ESPN is off to a strong start with Grantland, the highbrow/lowbrow sports site helmed by self-described Sports Guy Bill Simmons. But Grantland has a long way to go to match the early success The Post Game, rival Yahoo Sports’s answer to an online magazine for sports junkies.

Grantland, which officially went live on June 9 after a soft launch, reached 946,000 unique users in June, according to ComScore. Not bad for a site with a URL that most sports fans would have a tough time deciphering. (It’s named after an old-school sportswriter.) But Grantland needs to escalate its traffic significantly if it wants to catch up to The Post Game, which Yahoo unveiled in January. Despite maintaining a low profile since then, in June The Post Game reached over 10 million unique users, per ComScore — and close to 15 million based on Yahoo’s internal numbers.
The Grantland launch marks the latest chapter in one of the Web’s more intriguing content rivalries. ESPN.com, despite its global brand and its TV network, often chases Yahoo Sports for total unique users in the sports category. The gap has tightened of late. While Yahoo is frequently derided for its missteps, it still commands a huge audience that it can direct to new properties. ESPN, of course, is the self-proclaimed Worldwide Leader, packing its own promotional punch across many platforms.
The Post Game is part of a partnership with ex-Yahoo executive David Katz’s Sports Fan Live and aims for the similar territory as Grantland — long-form, feature-oriented journalism. But while Grantland is closer to a jock’s version of The New Yorker, with long thoughtful pieces on athletes like Dirk Nowitski and lots of pop culutre, The Post Game’s broader coverage more closely resembles People magazine for sports (or ESPN the Magazine for that matter).
Of course, The Post Game has the advantage of Yahoo’s portal-traffic-driving-prowess — an argument ESPN officials also cite when comparing the two sites’ audiences. (In total, including Yahoo’s home page and Yahoo Mail, the company reached 178 million uniques in June, per comScore.) Yet Grantland has been featured prominently on ESPN.com (36 million uniques) for much of the past month. And the site has the built in advantage of Simmons’ close to 1.5 million Twitter followers (not to mention the fact that ESPN is available in 100 million cable households).
That difference appears to be bearing out in the early time spent differential. Per ComScore, Grantland has been averaging 8.0 minutes of time spent per visitor, while The Post Game has been averaging just 2.1 minutes.

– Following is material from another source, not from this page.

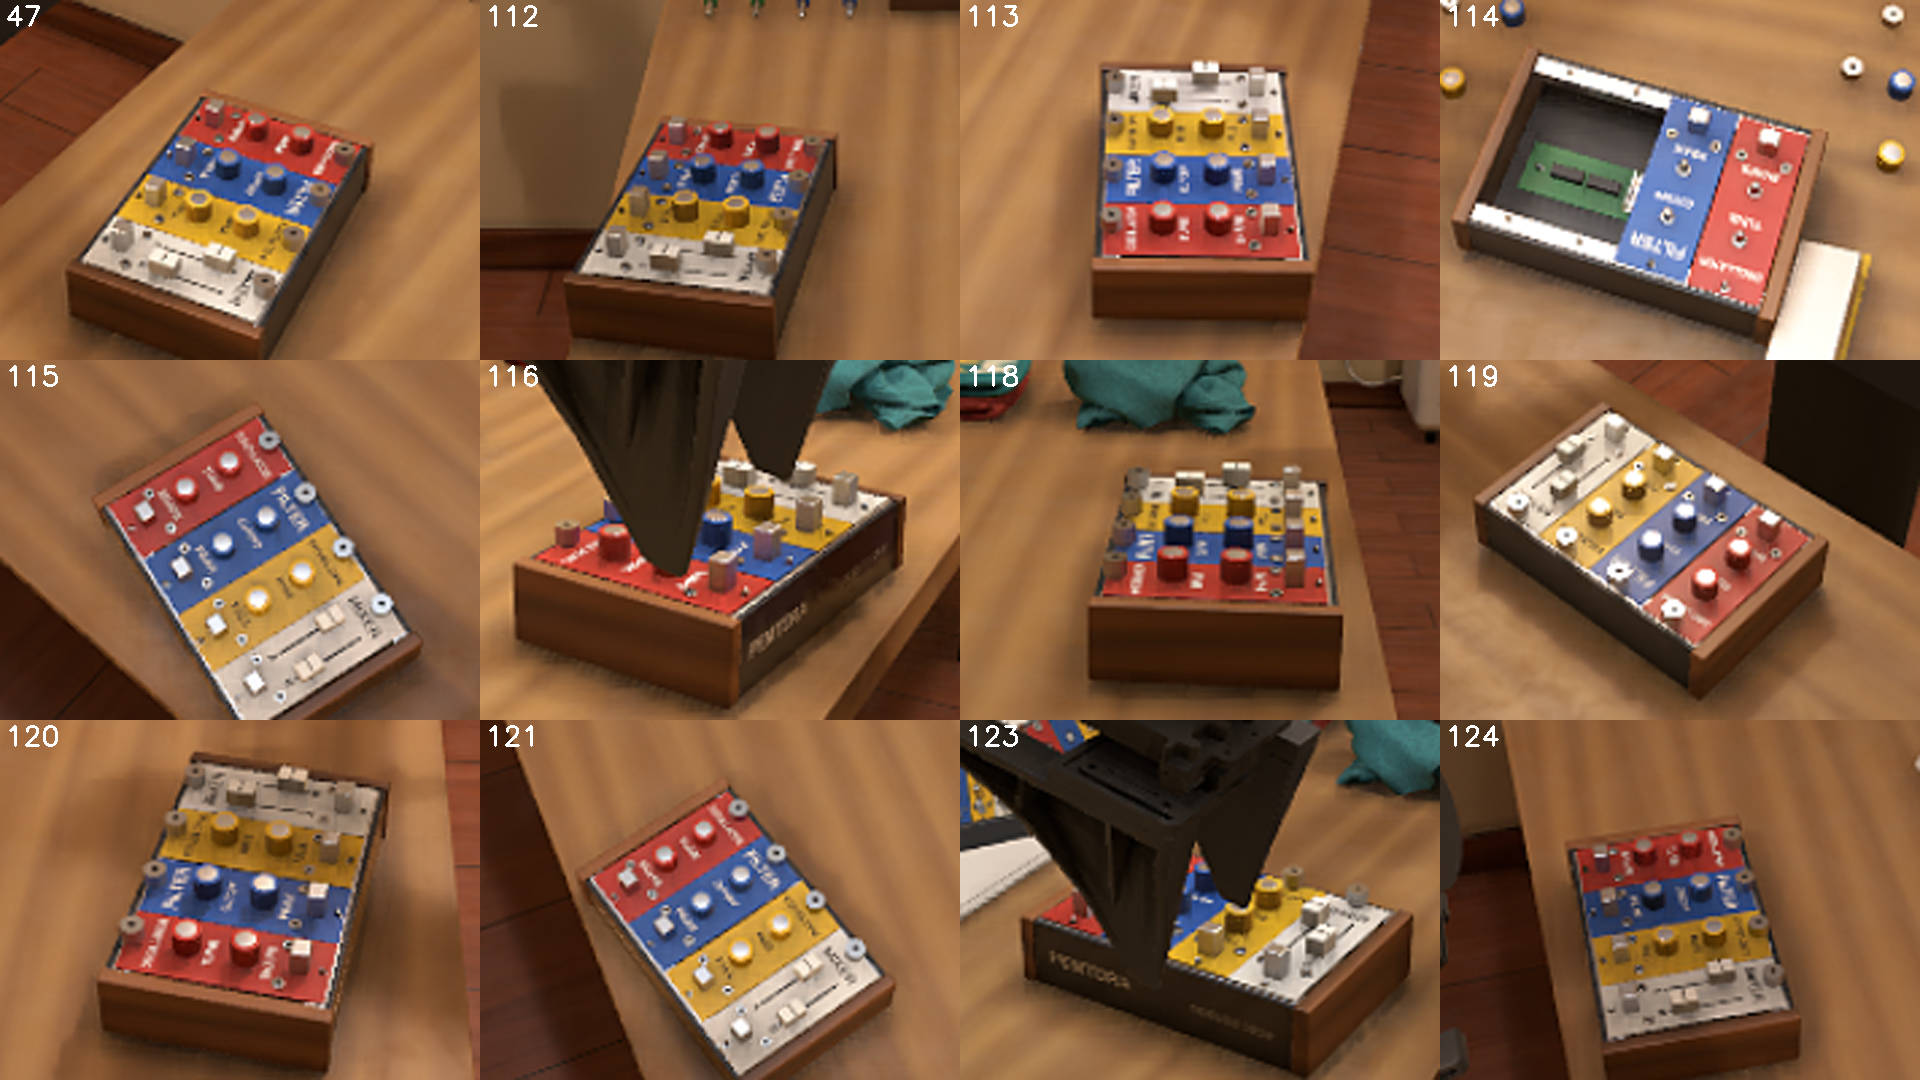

The knock against Yahoo Sports is that it attracts a less engaged, drive-by audience, a dynamic which The Post Game is supposed to help mitigate.
Still, according to sources, Yahoo executives are thrilled with The Post Game’s performance. The site has landed campaigns with Toyota, Dodge, Gillette and Chivas, with multiple renewals. Plus, stories such as “10-Year-Old ‘Workout Kid’ Has Grade Schoolers Sweating And Football Coaches Drooling,” have been shared a few hundred thousand times, while leading to segments on Fox News and several local TV outlets.
Grantland launched with two sponsors — Klondike and Subway — with several more brands close to signing on, according to Simmons.